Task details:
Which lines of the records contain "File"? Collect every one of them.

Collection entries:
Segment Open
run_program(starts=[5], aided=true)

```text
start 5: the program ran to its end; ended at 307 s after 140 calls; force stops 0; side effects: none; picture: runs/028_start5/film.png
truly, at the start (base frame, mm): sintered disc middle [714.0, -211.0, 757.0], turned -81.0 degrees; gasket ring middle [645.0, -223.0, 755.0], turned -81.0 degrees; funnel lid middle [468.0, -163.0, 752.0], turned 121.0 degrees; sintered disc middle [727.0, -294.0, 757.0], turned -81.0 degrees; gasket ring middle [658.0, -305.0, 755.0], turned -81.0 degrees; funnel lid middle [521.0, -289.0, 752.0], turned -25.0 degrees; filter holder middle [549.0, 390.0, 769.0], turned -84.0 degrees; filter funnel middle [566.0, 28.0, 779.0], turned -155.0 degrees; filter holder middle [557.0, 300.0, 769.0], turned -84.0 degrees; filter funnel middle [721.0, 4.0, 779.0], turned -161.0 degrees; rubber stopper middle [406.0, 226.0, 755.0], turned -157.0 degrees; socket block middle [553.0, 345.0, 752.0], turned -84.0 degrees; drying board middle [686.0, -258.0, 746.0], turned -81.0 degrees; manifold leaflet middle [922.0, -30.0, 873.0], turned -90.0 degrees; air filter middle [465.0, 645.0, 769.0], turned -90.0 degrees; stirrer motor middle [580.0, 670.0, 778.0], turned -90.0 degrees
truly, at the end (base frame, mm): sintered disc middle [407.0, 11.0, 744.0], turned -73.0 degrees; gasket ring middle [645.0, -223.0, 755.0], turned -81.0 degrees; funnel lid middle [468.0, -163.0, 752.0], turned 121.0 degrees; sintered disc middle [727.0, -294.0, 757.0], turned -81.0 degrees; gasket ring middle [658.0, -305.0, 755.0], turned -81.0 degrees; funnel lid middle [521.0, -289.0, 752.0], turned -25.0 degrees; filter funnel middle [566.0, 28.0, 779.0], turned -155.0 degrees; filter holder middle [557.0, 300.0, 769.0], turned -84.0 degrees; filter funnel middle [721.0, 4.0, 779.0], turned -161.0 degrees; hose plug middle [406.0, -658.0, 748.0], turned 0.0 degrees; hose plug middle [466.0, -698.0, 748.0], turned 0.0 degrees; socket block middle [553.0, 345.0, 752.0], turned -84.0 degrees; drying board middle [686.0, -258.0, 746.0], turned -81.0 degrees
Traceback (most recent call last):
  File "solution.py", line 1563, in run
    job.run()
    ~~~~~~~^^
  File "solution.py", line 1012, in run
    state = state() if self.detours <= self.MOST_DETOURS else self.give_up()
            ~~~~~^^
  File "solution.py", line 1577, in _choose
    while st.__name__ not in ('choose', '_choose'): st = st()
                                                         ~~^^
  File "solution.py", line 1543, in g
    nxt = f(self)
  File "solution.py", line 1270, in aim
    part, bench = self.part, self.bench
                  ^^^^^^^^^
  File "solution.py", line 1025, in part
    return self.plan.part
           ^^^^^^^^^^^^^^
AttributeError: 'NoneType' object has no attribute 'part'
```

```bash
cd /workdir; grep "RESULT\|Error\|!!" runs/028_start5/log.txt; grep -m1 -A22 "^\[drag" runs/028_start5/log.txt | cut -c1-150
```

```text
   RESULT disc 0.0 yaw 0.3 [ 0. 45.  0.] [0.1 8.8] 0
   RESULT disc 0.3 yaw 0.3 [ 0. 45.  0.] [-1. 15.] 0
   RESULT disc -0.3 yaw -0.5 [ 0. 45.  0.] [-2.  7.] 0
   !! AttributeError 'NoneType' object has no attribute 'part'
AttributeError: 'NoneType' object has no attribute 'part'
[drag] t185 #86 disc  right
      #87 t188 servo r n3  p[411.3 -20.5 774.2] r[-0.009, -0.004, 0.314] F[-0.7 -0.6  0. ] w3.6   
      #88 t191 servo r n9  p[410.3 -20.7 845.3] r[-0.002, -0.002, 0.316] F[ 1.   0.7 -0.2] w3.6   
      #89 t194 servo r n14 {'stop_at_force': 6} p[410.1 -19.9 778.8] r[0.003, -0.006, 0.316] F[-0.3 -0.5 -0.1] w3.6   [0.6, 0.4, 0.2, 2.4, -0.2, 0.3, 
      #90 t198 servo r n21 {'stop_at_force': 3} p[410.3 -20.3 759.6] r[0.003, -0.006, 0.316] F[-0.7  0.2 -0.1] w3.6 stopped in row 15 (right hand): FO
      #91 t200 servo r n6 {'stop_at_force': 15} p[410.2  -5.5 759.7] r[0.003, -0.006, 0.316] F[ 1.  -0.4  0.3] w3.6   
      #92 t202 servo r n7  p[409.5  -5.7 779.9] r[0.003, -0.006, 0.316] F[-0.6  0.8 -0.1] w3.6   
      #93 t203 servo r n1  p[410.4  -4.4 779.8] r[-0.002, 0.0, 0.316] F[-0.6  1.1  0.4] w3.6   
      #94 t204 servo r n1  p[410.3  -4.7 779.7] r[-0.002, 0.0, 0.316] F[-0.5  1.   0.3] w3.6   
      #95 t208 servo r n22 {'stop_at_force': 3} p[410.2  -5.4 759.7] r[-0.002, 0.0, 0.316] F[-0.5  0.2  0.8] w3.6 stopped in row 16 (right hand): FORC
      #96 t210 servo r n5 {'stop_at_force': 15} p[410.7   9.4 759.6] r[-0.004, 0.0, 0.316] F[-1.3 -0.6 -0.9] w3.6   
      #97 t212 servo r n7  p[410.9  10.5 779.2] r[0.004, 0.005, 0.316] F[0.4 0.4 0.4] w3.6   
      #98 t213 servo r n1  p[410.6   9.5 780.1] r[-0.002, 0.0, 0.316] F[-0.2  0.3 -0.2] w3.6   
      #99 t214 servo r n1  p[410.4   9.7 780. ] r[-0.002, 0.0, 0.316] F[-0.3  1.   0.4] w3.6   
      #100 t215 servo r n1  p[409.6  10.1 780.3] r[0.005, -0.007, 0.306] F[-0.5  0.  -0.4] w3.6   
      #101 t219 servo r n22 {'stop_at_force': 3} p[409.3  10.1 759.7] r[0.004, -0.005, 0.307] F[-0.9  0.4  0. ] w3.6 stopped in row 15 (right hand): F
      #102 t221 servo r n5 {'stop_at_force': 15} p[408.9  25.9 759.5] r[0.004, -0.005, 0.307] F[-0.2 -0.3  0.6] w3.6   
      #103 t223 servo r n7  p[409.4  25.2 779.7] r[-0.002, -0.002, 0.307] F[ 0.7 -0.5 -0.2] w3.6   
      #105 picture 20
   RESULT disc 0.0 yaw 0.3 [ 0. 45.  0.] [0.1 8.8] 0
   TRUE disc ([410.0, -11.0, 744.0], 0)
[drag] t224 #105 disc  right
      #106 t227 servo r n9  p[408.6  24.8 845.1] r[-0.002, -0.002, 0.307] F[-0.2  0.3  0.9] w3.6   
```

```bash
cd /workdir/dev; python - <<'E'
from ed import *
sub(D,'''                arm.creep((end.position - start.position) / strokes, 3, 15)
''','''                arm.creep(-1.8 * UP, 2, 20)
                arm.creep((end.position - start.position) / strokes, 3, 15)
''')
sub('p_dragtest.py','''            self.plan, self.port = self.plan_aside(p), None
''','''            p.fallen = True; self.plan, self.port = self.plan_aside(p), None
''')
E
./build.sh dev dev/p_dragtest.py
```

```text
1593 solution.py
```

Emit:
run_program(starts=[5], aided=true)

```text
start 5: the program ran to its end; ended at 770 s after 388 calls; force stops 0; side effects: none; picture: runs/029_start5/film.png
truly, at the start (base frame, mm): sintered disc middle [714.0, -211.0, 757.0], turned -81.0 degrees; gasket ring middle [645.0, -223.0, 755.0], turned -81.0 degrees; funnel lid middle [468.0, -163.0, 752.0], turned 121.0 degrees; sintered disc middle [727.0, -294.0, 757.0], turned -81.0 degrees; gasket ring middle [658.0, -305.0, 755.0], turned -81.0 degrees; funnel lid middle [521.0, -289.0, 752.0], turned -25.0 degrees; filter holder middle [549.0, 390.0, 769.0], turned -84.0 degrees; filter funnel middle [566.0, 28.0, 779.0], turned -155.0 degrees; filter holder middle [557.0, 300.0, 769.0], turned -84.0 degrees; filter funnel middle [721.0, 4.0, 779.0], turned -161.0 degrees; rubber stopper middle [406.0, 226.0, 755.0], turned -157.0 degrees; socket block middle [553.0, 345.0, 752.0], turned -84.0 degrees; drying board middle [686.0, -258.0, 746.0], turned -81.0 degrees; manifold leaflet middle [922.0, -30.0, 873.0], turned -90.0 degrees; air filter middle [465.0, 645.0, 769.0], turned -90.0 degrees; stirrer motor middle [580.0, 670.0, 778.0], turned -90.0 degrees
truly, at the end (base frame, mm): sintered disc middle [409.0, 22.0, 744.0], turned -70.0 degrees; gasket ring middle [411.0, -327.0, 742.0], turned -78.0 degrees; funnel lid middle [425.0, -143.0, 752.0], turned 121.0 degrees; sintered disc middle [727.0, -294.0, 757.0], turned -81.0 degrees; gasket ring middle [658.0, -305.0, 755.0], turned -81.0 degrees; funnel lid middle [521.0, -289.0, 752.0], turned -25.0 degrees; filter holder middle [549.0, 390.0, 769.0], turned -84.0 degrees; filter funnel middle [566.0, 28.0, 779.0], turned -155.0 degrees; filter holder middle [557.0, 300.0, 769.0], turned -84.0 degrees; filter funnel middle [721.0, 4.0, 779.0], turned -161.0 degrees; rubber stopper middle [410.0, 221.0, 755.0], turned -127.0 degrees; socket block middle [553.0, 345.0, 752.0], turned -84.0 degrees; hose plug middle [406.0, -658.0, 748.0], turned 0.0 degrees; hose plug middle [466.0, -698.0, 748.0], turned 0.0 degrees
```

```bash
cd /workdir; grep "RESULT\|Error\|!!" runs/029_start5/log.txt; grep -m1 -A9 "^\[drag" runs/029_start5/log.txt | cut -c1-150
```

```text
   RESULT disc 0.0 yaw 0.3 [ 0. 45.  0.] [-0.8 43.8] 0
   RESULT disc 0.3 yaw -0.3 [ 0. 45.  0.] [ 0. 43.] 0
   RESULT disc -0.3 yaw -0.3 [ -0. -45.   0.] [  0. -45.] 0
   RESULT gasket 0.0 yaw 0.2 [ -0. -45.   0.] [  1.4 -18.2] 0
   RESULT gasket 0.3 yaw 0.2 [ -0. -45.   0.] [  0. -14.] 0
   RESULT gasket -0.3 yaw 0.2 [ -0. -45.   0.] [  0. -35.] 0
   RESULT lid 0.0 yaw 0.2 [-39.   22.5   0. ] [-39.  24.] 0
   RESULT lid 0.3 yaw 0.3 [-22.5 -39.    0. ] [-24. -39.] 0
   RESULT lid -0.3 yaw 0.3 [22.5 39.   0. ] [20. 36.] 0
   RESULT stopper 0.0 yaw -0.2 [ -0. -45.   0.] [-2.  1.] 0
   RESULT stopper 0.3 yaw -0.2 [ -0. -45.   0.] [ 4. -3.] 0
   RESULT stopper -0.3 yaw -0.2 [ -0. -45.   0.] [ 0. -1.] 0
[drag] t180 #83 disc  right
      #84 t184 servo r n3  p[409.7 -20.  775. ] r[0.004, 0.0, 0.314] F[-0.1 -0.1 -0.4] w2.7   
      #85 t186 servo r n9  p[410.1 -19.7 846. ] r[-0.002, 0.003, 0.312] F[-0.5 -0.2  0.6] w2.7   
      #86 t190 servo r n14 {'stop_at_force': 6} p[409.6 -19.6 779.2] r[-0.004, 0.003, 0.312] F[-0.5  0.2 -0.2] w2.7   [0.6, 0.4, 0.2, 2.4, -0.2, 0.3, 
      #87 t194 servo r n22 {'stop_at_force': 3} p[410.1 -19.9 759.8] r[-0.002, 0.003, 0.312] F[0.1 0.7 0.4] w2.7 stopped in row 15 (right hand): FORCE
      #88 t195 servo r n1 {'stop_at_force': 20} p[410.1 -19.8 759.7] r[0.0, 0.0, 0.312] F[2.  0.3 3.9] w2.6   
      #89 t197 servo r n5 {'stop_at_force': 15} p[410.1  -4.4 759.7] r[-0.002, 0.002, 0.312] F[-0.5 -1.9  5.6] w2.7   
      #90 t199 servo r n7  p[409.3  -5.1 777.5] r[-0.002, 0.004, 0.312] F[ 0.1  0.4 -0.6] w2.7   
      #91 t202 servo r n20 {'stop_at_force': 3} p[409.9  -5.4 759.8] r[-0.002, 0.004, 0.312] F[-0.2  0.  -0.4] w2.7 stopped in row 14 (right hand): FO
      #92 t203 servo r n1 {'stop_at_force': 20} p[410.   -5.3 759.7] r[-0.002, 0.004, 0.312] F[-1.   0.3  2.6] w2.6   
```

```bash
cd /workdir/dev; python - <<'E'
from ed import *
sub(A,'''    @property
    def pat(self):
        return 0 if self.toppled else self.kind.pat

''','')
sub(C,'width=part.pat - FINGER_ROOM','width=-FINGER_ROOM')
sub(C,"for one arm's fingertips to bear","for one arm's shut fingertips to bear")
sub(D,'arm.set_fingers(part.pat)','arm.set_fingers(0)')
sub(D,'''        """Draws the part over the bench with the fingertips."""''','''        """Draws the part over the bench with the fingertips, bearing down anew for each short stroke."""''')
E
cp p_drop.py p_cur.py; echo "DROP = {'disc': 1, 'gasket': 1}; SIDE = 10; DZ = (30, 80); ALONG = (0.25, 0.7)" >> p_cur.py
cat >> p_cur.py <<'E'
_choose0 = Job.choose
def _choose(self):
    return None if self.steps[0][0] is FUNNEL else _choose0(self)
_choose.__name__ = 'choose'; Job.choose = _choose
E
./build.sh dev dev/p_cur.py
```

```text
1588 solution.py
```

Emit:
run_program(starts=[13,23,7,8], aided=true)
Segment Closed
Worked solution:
  File "solution.py", line 1563, in run
  File "solution.py", line 1012, in run
  File "solution.py", line 1577, in _choose
  File "solution.py", line 1543, in g
  File "solution.py", line 1270, in aim
  File "solution.py", line 1025, in part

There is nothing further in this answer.